The effect was remarkable. Mrs Major groaned and rolled on to her side, complaining of nausea, and Polly grabbed a kidney dish and pushed it under her chin in the nick of time.
‘Well done, Pollyanna,’ Matt murmured, withdrawing the needle and dropping the used syringe into the yellow sharps bin. Mrs Major was groaning, and Matt laid his hand over the vein and pressed firmly.
‘Hello, there. How are you feeling?’
She attempted a smile. ‘Awful. I have been for days. I think maybe Nurse Barnes is right.’
Matt raised an eyebrow at Polly.
‘There is some possibility that Mrs Major is pregnant,’ Polly explained quietly. ‘Her blood pressure’s lower than usual, and she’s been nauseated in the mornings.’
Matt nodded. ‘Let’s just have a look at you, Mrs Major,’ he suggested, and helped her undo her skirt and slide it down to her hips. He checked her eyes and throat, the glands in her neck and under her arms, and listened to her chest before moving down to palpate her abdomen gently. ‘When did your last period start?’ he asked.
‘I’ve been trying to think. The day we finished putting in the central heating,’ she decided. ‘That was the end of September—twenty-seventh, something like that?’
Polly picked up a calendar. ‘That makes you ten days overdue, Mrs Major.’
Oh,’ she said, subdued.
‘Oh, Matt echoed. ‘Would it be bad news?’
She shook her head. ‘Not really—although I don’t know what James will say.’
Matt smiled. ‘If it’s simply a case of accelerating your plunge into parenthood, he’ll probably get used to it very quickly. If not, well, he’ll come round, I’m sure. I’m much more concerned about your physical well-being at the moment. Certainly there’s nothing else obviously wrong with you. Is your diabetes normally well controlled?’
‘Yes—well, it has been. It’s only recently that I’ve been feeling off-colour, but I really have tried to eat.’
‘You must—I know that sounds impossibly trite, but you know the importance of maintaining your intake of carbohydrates. Try eating crackers and drinking cold water with ice in it. Slices of apple are supposed to be very good, too. Get James to wait on you a bit.’ He grinned. ‘Do him good. Men have it far too easy during pregnancy—always assuming that’s what’s wrong with you! I suppose it wouldn’t be a bad idea to take a sample of urine and run a pregnancy test, Polly. Can you sort that out?’

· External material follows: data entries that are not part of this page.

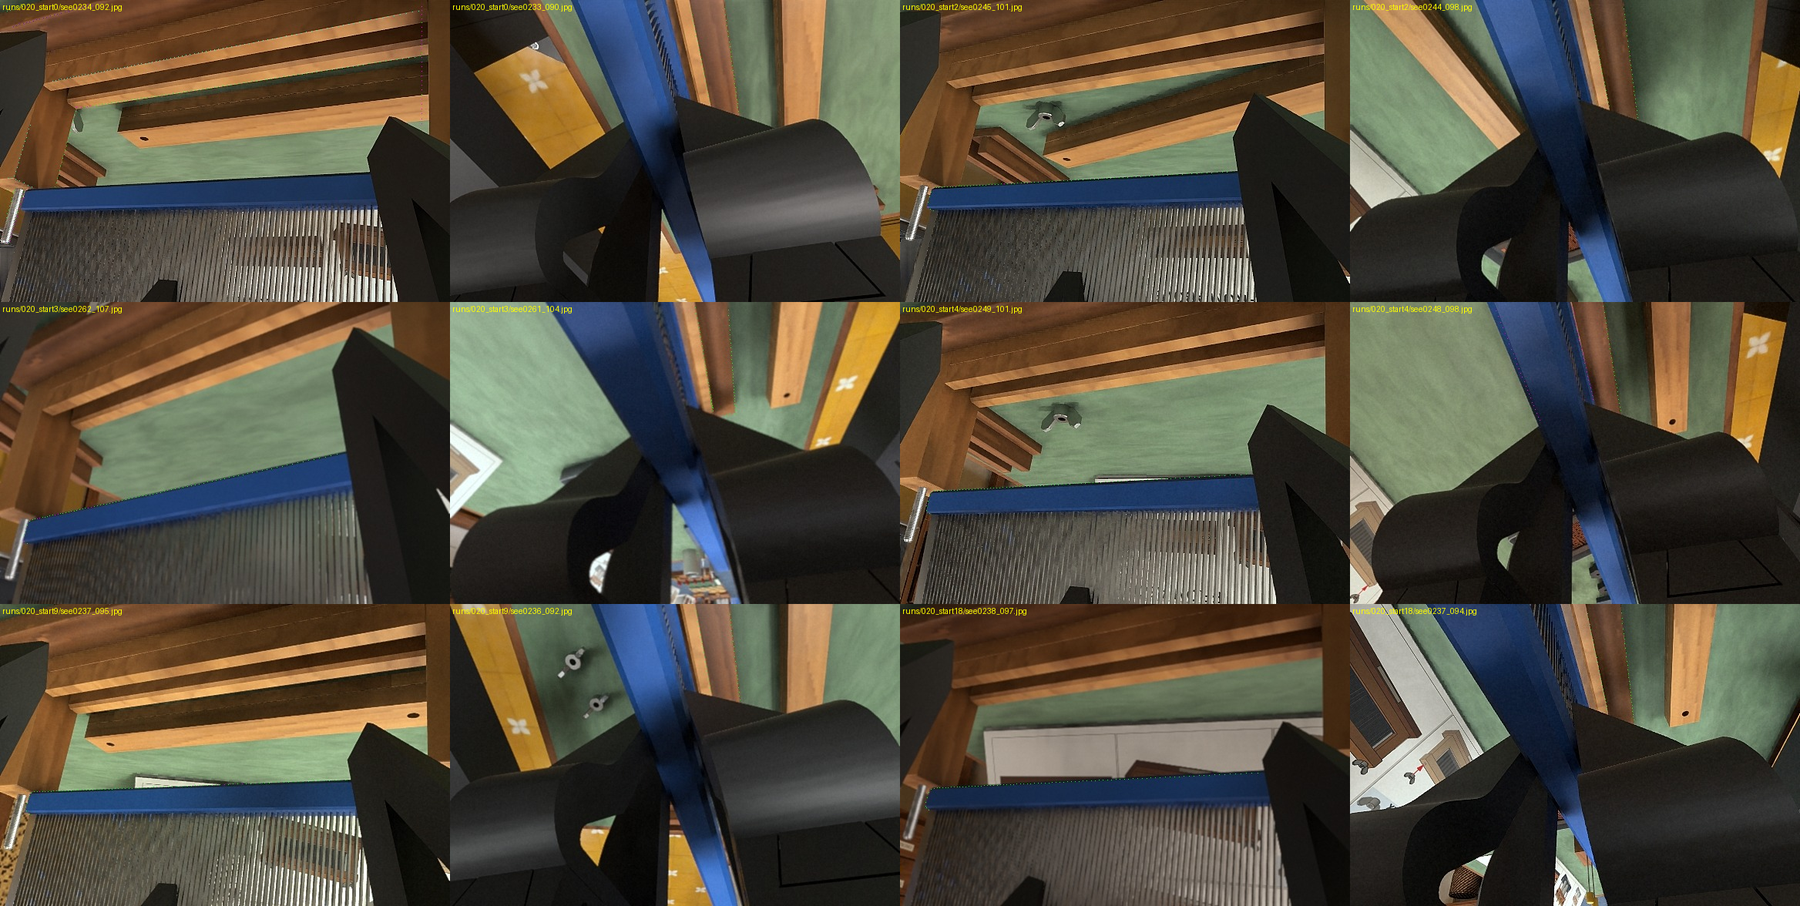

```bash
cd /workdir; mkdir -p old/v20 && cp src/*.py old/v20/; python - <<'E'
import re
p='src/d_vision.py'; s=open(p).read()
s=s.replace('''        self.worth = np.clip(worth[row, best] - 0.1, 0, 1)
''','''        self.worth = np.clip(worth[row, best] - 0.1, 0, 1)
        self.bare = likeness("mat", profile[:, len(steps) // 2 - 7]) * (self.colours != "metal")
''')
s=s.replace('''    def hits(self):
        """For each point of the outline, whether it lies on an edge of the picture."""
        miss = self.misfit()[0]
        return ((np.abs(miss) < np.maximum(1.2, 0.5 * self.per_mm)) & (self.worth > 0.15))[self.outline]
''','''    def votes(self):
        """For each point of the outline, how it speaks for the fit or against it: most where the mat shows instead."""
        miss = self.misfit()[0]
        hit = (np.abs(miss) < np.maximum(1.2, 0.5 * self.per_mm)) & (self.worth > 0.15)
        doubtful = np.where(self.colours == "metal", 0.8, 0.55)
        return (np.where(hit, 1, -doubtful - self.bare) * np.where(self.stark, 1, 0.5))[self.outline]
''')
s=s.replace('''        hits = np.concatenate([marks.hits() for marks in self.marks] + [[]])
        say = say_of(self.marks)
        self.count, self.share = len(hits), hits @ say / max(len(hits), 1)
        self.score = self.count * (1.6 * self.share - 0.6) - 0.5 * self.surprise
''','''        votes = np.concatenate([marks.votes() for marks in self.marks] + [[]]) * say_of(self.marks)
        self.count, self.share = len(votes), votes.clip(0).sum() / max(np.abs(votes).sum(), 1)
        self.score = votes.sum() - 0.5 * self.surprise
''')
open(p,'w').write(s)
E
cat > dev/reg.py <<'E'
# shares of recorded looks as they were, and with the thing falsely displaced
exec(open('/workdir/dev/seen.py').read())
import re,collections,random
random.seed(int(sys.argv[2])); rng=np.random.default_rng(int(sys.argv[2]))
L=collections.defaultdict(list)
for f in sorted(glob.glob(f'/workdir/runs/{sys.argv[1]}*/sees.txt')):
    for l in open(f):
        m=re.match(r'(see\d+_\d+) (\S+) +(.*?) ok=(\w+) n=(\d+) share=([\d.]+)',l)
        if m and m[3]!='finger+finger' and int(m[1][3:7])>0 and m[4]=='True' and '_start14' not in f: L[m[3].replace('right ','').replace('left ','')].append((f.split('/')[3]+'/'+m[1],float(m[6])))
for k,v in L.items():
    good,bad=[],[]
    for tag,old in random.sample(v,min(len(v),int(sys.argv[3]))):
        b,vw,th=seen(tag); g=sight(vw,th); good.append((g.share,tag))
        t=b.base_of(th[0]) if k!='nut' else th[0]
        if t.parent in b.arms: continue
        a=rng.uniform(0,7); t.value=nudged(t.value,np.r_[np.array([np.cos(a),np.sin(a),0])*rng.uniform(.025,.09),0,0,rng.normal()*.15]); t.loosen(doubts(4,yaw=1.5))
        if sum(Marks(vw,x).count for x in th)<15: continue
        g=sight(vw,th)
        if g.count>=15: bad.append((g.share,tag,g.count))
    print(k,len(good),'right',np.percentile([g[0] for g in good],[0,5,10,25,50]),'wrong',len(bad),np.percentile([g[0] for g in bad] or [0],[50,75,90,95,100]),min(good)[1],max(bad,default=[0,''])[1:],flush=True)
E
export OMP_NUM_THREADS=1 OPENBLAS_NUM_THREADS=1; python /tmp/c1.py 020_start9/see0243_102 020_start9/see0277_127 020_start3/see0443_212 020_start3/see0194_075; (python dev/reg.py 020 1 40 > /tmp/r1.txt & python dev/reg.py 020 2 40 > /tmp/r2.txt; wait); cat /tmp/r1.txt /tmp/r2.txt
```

Polly nodded. Of course. Do you want Mrs Major to come back this afternoon if it’s positive?’
Matt shook his head. ‘I don’t think there’s any need. If you find you can’t eat, then we can arrange for you to go into hospital so that you can be consistently monitored and maintained. Hopefully it won’t come to that—I don’t think it will—but they may want to take over your ante-natal care.’
‘Aren’t there any pills you can give me?’
‘I’d rather not,’ he said, after a slight pause. ‘I’m never sure about them. Let’s give it a whirl without first. I’m sure you’ll be all right.’
He rose to his feet and limped to the door.